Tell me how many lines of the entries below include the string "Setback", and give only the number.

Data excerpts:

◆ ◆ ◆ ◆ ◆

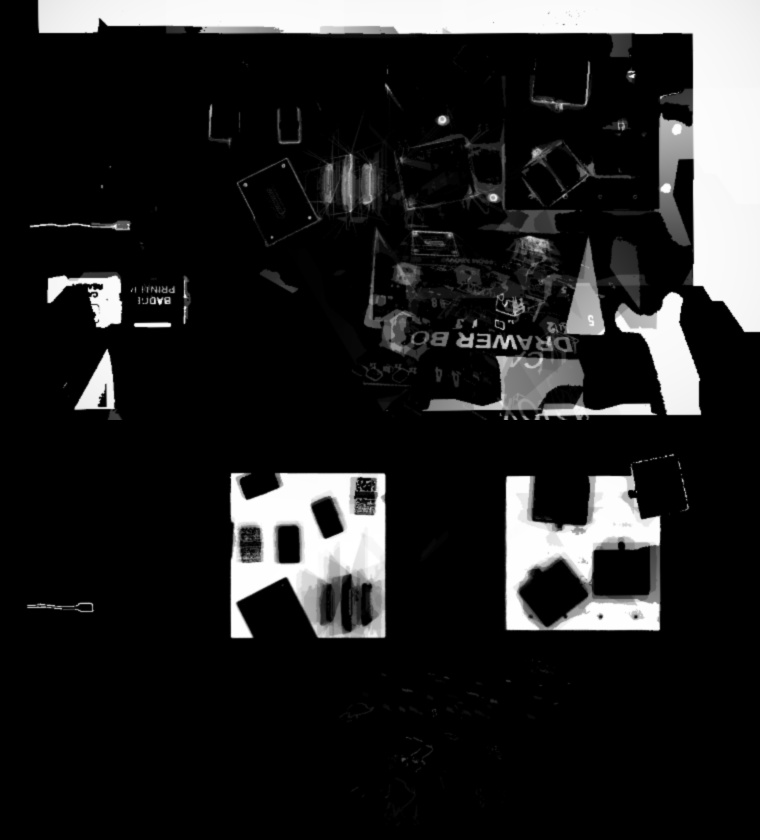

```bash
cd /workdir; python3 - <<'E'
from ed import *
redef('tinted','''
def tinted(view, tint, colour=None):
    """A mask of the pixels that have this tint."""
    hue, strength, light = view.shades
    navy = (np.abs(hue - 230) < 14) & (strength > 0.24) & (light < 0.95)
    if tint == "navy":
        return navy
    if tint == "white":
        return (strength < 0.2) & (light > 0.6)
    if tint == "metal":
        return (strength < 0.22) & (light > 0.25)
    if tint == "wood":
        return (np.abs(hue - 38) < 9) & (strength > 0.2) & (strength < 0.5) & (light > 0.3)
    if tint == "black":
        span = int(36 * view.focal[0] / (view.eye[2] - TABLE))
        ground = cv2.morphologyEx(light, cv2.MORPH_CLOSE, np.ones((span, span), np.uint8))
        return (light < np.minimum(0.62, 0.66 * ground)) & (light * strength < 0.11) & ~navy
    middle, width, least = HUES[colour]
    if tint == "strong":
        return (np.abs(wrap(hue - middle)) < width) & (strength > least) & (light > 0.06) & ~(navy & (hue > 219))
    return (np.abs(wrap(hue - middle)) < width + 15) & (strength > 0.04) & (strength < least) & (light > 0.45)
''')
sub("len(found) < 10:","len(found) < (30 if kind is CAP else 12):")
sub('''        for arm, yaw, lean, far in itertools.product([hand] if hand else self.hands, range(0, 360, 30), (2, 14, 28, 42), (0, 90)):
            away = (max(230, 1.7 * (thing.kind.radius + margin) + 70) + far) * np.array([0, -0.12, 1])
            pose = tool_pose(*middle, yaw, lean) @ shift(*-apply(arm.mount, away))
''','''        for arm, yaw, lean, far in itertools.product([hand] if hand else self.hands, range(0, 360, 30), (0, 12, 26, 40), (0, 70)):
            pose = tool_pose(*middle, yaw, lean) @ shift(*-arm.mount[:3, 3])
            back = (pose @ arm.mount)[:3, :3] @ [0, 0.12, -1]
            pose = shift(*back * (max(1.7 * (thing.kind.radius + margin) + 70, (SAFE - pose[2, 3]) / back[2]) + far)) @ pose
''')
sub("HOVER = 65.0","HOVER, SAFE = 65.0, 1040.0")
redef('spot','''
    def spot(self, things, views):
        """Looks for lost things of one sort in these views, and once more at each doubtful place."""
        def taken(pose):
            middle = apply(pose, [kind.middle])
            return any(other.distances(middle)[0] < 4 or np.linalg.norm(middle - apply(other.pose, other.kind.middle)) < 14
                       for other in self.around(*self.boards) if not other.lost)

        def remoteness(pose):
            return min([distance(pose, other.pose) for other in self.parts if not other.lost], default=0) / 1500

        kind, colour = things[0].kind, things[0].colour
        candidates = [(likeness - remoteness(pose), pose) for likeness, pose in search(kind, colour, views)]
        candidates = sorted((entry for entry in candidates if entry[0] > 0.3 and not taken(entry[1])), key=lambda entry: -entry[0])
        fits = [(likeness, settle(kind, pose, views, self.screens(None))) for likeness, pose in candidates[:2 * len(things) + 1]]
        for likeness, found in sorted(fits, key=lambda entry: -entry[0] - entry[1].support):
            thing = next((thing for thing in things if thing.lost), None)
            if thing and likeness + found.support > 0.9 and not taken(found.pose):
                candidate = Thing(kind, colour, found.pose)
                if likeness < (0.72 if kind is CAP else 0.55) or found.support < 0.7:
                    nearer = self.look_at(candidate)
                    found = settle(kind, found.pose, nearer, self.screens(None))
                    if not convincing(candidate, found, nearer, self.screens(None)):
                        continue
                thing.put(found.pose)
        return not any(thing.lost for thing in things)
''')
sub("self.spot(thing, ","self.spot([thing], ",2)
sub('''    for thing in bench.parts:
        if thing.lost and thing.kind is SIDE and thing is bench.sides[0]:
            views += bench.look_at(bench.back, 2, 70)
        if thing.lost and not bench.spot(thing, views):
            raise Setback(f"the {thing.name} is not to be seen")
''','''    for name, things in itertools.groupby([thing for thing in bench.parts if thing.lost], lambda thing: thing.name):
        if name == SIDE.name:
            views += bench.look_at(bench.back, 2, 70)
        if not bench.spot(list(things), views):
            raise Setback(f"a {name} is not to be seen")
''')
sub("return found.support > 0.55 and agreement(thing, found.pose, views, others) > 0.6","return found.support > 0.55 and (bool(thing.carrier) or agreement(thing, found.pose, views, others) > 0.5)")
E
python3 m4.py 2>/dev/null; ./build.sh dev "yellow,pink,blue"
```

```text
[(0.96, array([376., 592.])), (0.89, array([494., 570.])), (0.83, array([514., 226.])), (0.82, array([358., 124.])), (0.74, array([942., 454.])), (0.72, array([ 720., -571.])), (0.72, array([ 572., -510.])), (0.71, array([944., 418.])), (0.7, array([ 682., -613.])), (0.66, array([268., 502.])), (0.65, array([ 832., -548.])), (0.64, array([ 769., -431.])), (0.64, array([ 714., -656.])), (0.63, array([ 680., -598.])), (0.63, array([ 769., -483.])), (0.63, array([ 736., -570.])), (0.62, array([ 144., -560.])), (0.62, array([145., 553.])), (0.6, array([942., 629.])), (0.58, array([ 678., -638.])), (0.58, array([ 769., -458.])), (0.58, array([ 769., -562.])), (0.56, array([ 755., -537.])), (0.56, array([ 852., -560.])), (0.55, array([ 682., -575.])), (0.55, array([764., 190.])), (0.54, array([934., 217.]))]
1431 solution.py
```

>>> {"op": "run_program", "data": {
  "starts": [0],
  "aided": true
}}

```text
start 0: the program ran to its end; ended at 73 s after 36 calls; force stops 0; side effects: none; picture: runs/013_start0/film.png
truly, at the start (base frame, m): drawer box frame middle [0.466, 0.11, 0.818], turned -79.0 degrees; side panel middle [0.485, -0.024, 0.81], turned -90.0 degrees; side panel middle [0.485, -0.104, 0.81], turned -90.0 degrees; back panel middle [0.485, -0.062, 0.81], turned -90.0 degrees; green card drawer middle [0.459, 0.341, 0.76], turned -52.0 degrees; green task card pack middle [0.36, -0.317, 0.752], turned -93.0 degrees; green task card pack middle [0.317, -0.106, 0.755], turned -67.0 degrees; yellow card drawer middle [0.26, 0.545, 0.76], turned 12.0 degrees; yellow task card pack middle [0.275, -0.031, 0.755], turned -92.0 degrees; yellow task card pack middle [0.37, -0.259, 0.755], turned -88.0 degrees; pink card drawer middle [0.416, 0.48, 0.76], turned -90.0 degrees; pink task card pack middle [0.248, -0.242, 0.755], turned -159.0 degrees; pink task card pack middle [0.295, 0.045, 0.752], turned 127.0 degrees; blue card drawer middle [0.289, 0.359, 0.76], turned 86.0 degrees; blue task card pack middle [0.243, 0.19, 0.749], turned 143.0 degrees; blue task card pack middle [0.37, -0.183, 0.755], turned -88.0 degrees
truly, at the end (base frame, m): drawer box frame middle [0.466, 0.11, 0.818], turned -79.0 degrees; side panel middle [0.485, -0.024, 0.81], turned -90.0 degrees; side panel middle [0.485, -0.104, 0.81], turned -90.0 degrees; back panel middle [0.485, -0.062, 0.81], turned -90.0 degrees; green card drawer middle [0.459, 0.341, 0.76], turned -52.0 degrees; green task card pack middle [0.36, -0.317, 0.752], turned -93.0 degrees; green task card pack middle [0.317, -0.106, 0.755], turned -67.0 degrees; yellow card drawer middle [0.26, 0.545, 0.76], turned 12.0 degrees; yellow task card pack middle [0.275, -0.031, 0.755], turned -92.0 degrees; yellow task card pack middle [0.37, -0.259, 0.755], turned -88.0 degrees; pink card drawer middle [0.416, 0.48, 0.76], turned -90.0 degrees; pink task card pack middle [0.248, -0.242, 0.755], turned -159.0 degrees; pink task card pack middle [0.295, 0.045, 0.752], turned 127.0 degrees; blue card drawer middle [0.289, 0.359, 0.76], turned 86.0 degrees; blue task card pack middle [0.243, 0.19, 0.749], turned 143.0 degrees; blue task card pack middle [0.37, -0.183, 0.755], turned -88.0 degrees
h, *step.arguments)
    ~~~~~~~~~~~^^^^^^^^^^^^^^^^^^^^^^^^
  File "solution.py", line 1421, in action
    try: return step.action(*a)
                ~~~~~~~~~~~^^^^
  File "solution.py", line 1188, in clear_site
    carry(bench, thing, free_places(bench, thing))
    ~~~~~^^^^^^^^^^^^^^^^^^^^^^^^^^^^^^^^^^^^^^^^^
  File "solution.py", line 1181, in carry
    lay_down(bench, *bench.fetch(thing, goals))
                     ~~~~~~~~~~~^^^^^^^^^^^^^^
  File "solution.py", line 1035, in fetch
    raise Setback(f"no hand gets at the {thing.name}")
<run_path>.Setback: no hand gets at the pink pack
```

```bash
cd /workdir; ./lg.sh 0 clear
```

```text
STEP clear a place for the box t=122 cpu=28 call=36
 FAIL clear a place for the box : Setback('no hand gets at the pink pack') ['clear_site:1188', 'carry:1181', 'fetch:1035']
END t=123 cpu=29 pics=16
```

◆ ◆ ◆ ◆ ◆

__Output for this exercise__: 5